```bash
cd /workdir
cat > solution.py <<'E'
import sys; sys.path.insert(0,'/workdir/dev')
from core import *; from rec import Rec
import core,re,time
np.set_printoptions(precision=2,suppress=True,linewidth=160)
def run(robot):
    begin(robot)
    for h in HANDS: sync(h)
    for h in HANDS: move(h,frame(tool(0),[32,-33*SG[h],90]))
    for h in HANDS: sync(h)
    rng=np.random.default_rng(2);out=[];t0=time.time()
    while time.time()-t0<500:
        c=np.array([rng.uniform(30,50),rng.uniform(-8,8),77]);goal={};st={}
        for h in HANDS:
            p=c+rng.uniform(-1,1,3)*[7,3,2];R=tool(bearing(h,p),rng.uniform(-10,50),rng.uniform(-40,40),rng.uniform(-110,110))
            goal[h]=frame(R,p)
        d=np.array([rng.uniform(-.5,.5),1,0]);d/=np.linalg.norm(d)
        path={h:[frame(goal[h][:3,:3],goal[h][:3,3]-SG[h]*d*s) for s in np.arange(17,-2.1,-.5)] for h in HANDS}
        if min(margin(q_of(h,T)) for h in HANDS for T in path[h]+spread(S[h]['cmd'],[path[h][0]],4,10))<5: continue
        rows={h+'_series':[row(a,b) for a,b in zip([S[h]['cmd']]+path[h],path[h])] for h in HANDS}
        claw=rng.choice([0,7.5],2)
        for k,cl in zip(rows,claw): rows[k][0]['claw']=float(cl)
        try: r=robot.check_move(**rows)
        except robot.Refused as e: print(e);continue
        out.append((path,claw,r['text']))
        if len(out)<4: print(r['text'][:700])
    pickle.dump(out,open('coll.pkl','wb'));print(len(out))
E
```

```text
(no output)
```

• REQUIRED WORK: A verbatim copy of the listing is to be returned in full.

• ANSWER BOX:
```bash
cd /workdir
cat > solution.py <<'E'
import sys; sys.path.insert(0,'/workdir/dev')
from core import *; from rec import Rec
import core,re,time
np.set_printoptions(precision=2,suppress=True,linewidth=160)
def run(robot):
    begin(robot)
    for h in HANDS: sync(h)
    for h in HANDS: move(h,frame(tool(0),[32,-33*SG[h],90]))
    for h in HANDS: sync(h)
    rng=np.random.default_rng(2);out=[];t0=time.time()
    while time.time()-t0<500:
        c=np.array([rng.uniform(30,50),rng.uniform(-8,8),77]);goal={};st={}
        for h in HANDS:
            p=c+rng.uniform(-1,1,3)*[7,3,2];R=tool(bearing(h,p),rng.uniform(-10,50),rng.uniform(-40,40),rng.uniform(-110,110))
            goal[h]=frame(R,p)
        d=np.array([rng.uniform(-.5,.5),1,0]);d/=np.linalg.norm(d)
        path={h:[frame(goal[h][:3,:3],goal[h][:3,3]-SG[h]*d*s) for s in np.arange(17,-2.1,-.5)] for h in HANDS}
        if min(margin(q_of(h,T)) for h in HANDS for T in path[h]+spread(S[h]['cmd'],[path[h][0]],4,10))<5: continue
        rows={h+'_series':[row(a,b) for a,b in zip([S[h]['cmd']]+path[h],path[h])] for h in HANDS}
        claw=rng.choice([0,7.5],2)
        for k,cl in zip(rows,claw): rows[k][0]['claw']=float(cl)
        try: r=robot.check_move(**rows)
        except robot.Refused as e: print(e);continue
        out.append((path,claw,r['text']))
        if len(out)<4: print(r['text'][:700])
    pickle.dump(out,open('coll.pkl','wb'));print(len(out))
E
```

```text
(no output)
```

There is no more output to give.